SALT LAKE CITY - A cold case investigation in Utah has been closed after DNA testing identified skeletal remains discovered 42 years ago as those of a missing woman whose family suspected had been murdered by her late husband.
"No matter how much time passes, the detectives of the Salt Lake City Police Department will never let up in their quest to solve every case and to get answers for loved ones," Police Chief Mike Brown said in a statement.
Matott’s husband, Warren Matott, reported her missing on July 18, 1979. He claimed that she was last seen at a bar in Salt Lake City eight days earlier, investigators said. Detectives attempted to follow up with Matott at the time but couldn’t reach him.

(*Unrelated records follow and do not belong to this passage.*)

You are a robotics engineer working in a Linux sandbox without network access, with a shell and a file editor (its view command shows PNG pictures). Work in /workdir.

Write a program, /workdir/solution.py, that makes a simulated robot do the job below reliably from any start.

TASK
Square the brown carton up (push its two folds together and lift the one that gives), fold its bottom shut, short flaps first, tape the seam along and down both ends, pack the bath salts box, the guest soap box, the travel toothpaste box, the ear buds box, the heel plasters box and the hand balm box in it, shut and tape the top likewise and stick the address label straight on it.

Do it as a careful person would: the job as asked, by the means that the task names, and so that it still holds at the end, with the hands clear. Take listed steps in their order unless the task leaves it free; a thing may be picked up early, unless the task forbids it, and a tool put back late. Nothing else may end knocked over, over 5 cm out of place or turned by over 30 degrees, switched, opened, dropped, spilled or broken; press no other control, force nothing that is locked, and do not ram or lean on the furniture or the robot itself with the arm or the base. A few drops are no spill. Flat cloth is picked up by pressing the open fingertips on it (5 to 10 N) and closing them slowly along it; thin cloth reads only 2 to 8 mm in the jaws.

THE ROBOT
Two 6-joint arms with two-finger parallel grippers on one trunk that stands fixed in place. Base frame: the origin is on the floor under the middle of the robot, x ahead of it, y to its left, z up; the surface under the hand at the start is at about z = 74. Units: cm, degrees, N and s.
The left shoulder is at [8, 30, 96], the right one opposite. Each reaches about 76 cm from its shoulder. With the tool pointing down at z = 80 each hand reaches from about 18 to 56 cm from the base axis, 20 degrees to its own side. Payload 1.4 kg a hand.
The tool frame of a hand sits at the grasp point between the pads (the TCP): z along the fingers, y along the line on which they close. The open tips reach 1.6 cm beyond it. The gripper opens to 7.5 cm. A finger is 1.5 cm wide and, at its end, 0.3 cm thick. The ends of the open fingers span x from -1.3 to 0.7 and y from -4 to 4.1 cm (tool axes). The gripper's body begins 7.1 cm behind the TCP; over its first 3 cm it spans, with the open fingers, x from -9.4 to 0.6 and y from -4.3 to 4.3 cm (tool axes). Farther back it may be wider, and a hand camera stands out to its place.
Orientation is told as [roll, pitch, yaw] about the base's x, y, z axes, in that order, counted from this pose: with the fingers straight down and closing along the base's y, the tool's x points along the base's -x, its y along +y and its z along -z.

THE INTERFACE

A month later, on Aug. 19, a hunting party discovered skeletal human remains in Millard County. Police said there were no signs of homicidal violence, but due to the suspicious circumstances, the Millard County Sheriff’s Office opened a murder investigation.
The state’s medical examiner could not determine a cause of death from the remains. The bones would not be linked to Sandra Matott's disappearance until 2019, seven years after investigators reopened the case.
In 1984, Henry Lee Lucas, a convicted serial killer who claimed responsibility for more than 100 murders, confessed to killing Matott. However, police said his claims were vague and detectives could not verify the confession.
Lucas would later recant his confessions. Investigators determined he carried out some of the murders but had lied about the others.
With the case still unresolved, Salt Lake City police took another look at it in late 2012. Matott’s family told detectives that they believed Warren Matott was responsible for her disappearance and death. Warren Matott died in 1999 in California.
Investigators said Warren Matott likely had more information about the disappearance and death of Sandra Matott but there was never any probable cause to charge him in connection to the case.
Investigators closed the case after Millard County Sheriff’s Office notified Salt Lake City police in 2019 about the remains discovered decades ago and sent them for DNA testing.
Matott’s family said they are happy to have some of the answers they've been seeking.
"As a family we are happy about this development, but also sad it took this long," Matott’s son, Darrell Haymes, said in a statement. "Forty-two years is a long time. We are happy that the investigators never closed the case and continued to work on it so we could reach this point."